但し、女性が、自身の決定権を発揮して「消費」を行うためには、女性自身が働き、前提として、そのための十分な「経済力」がなくてはならない。日本においては、今年6月に育児・介護休業法が改正され、女性の出産退職の構造を改善し、何とか女性の労働参加を促進させようとしている動きはある。しかし、現実はどうかというと、女性が出産で退職する割合は「7割」に上り、残念ながら、出産退職の構造は、この20年の間、ほぼ変化がないという。日本では、女性の就業率が最も下がるのは、30歳から40歳の年齢層の女性だ。これは、一般的に「M字カーブの底」ともいわれるが、他の先進諸外国では、この間の女性の年齢層の就業率が最も高くなる。

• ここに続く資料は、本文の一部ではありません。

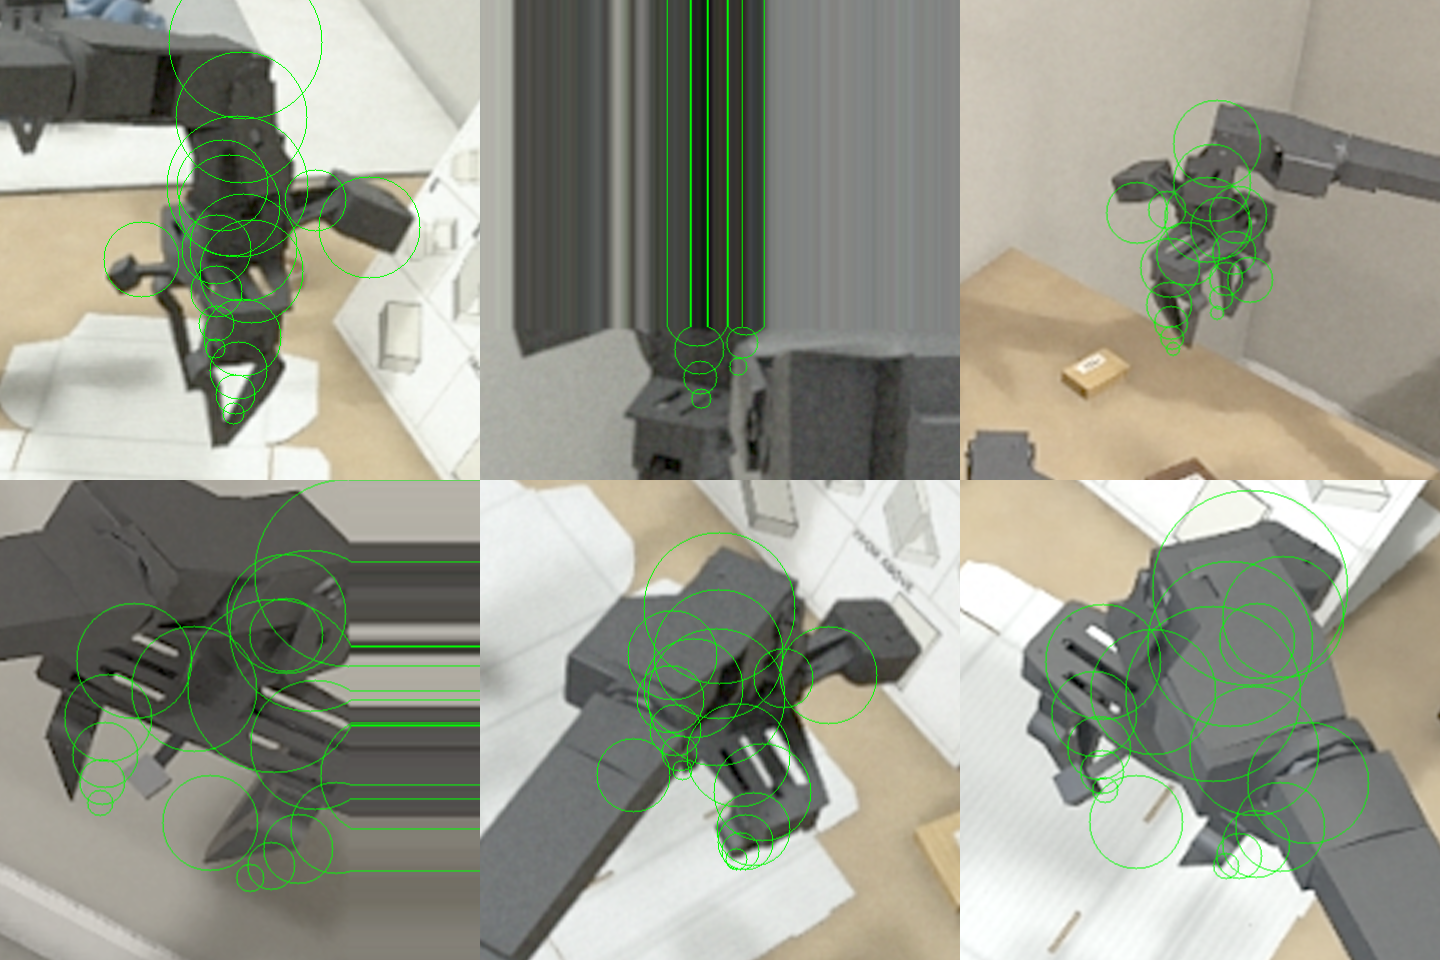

では、女性の就業率を上げることによる「企業側の直接的メリット」は、どこにあるのだろうか。早くから女性の進出がなされてきた米国には、「女性役員比率が高い企業は、業績も良い」という調査結果(07年:女性団体カタリストによる米ビジネス誌フォーチューン500に掲載された企業を対象とした調査)がある。もし、この調査結果が真実であれば、女性役員比率が高くない企業は、「女性役員比率が高い企業の業績が良くなる背景」を探り、そこから自社の業績を「より向上させるため」の、取組みのヒントを得る価値はありそうだ。また、それらの取組みにより、女性の就業人口の底上げが図れるとすれば、日本における「女性全体としての可処分所得の向上」に繋がり、日本国内においても「女性の消費力」に十分期待することが出来る。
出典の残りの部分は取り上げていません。